Alors que la cause est juste et que le problème est réel, la solution proposée est de la plus haute maladresse : recourir au hasard pour désigner un vainqueur va à l’encontre de la mauvaise réputation du hasard. Si, entre trois ou quatre candidats acceptables on tirait au sort l’un d’entre eux, rien ne garantit que ce soit le plus compétent, le plus expérimenté, le plus engagé. Celui-là risque d’être éliminé injustement au bénéfice d’un second choix. Alors que dans le système actuel il faut être le suppôt d’un parti, dans celui proposé il faut avoir de la chance. On supprime un marchandage financier pour le remplacer par une roulette. Dans l’un comme dans l’autre système, on ne vise pas le meilleur.

Or c’est bien le seul, objectif que l’on devrait souhaiter. Dès lors qu’on le fasse! Puisqu’une commission décide, selon l’initiative, des admissions au tirage au sort, pourquoi ne va-t-elle pas jusqu’au bout de la démarche en désignant le meilleur ? On suppose bien entendu que cette commission, nommée pour 12 ans par le Conseil fédéral soit essentiellement composée de juristes expérimentés, (politiciens exclus) capables d’apprécier les mérites relatifs des candidats et d’en décider à la majorité.

C’est pareil au système de nomination académique où un futur professeur est choisi sur la seule base de ses compétences par une commission composée, elle aussi, des gens les plus compétents., ses pairs. En principe du moins, on ne nomme pas (ou plus) un professeur parce qu’il est du canton ou parce qu’il est Suisse plutôt qu’étranger. On ne vise pas une répartition du corps professoral entre la gauche et la droite, ni entre protestants, catholiques, francs-maçons, agnostiques, juifs et musulmans. On ne tient pas compte de ces caractéristiques subalternes qui sont tout simplement ignorées.

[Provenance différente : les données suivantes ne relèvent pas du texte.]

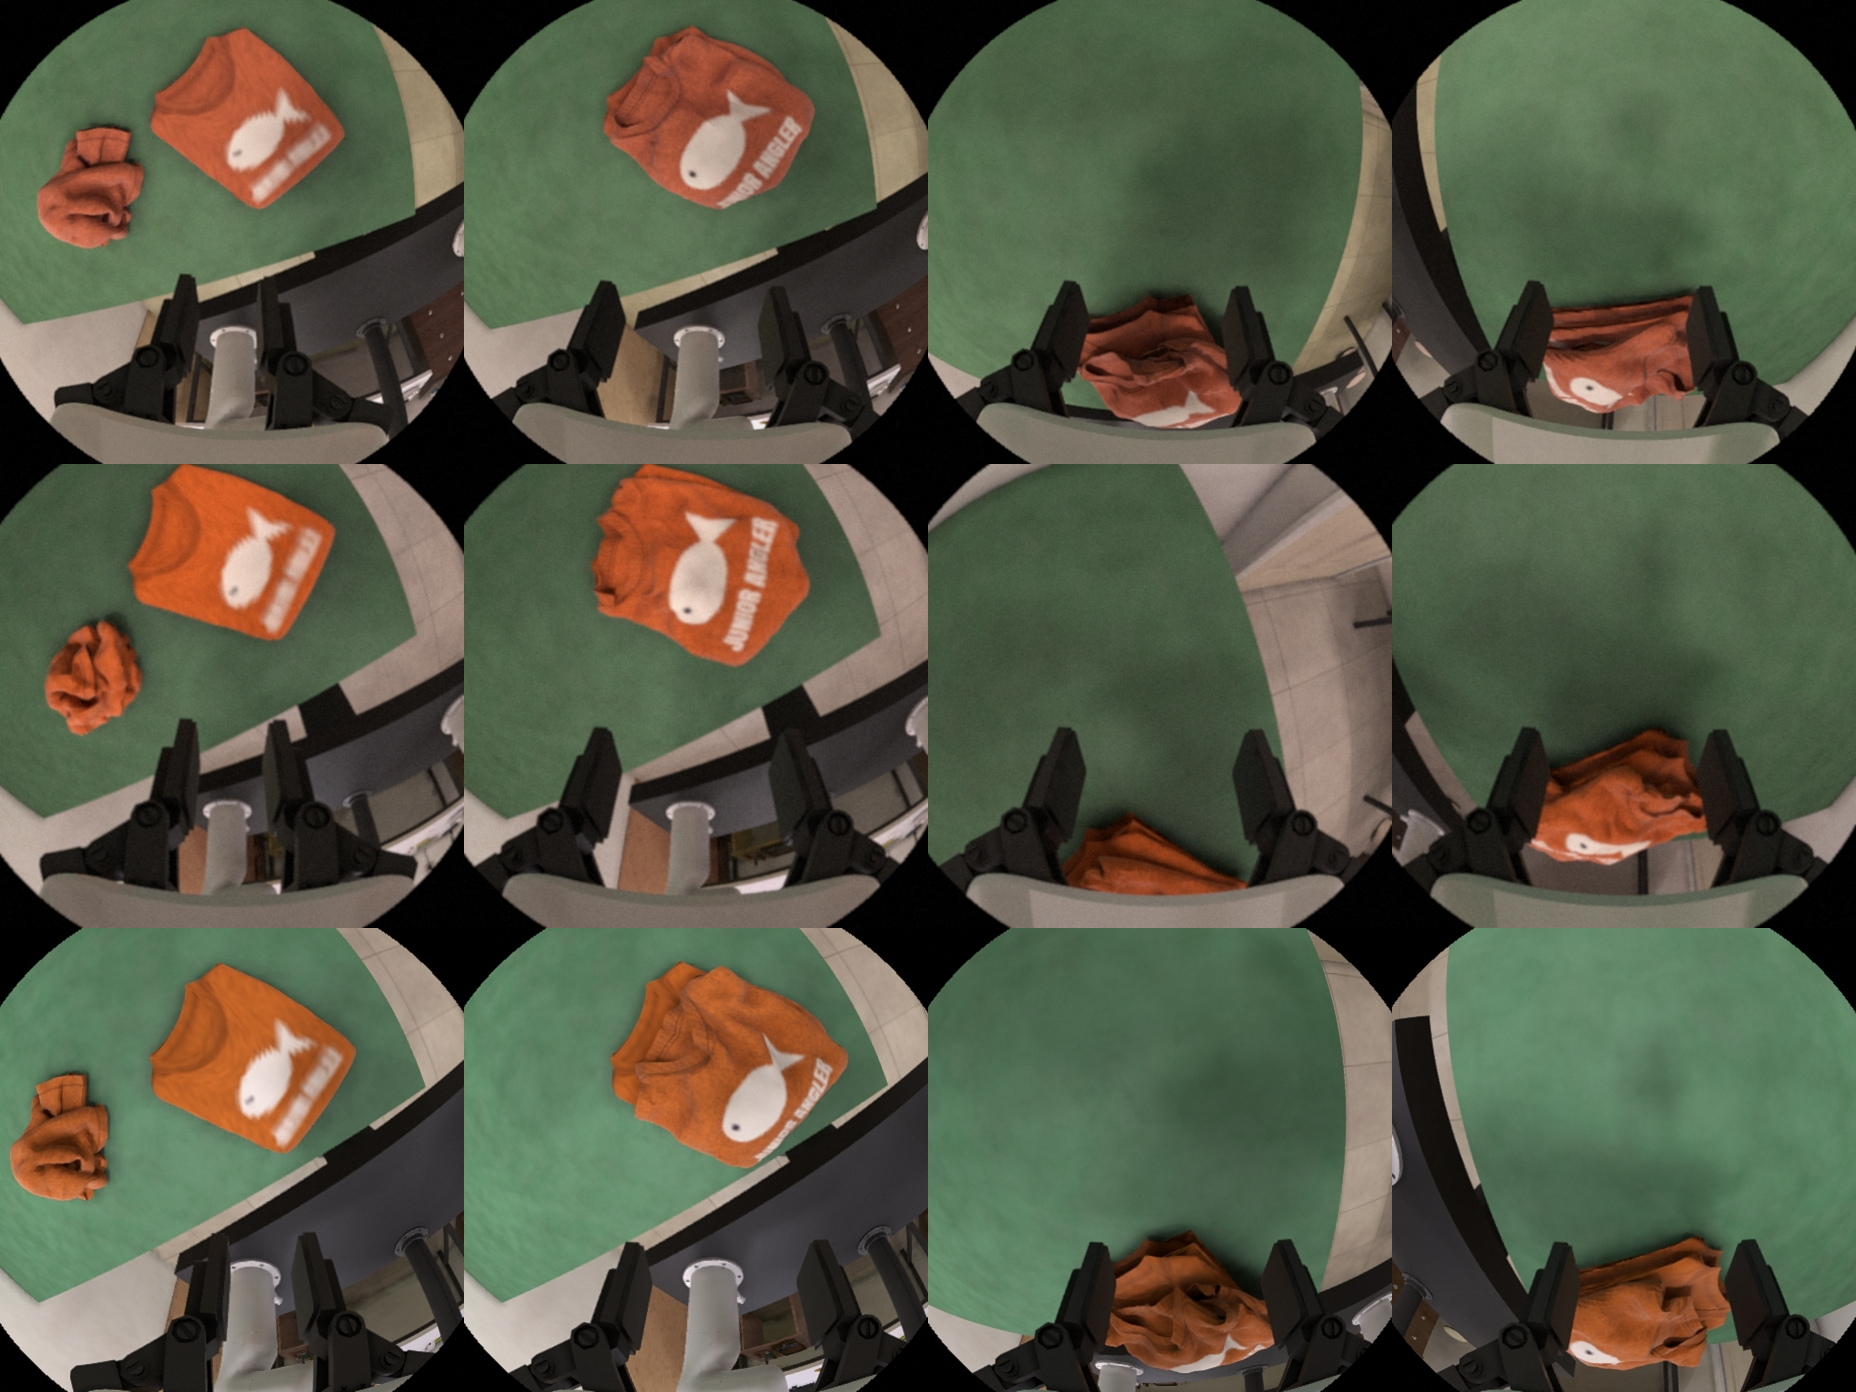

C’est tellement simple et évident qu’il faille s’aveugler pour ne pas voir que c’est la seule façon de recruter les plus compétents. Or le parlement n’a pas rédigé un contreprojet en ce sens. Pourquoi ?

Parce que dans cette affaire le parlement est juge et partie : chaque parti a intérêt à maintenir le système en place puisque celui-ci lui garantit un revenu assuré pour ses finances. On l’a bien vu lors du vote : au Conseil national 191 non et un seul oui ; au Conseil des Etats 0 oui. Cette exceptionnelle unanimité est très suspecte. Pourquoi tous les partis seraient-ils pour une fois d’accord, si ce n’est parce que leurs intérêts les plus bas concordent ?

On ne peut ni cautionner le système actuel, ni accepter celui de l’initiative. On n’a pas à choisir entre la peste et le choléra. On refuse donc de se prononcer. S’il y avait un tsunami de votes blancs, le Parlement serait bien obligé de revenir sur sa véritable décision, celle de me rien changer parce que c’est son intérêt, à lui, pas celui de la Justice.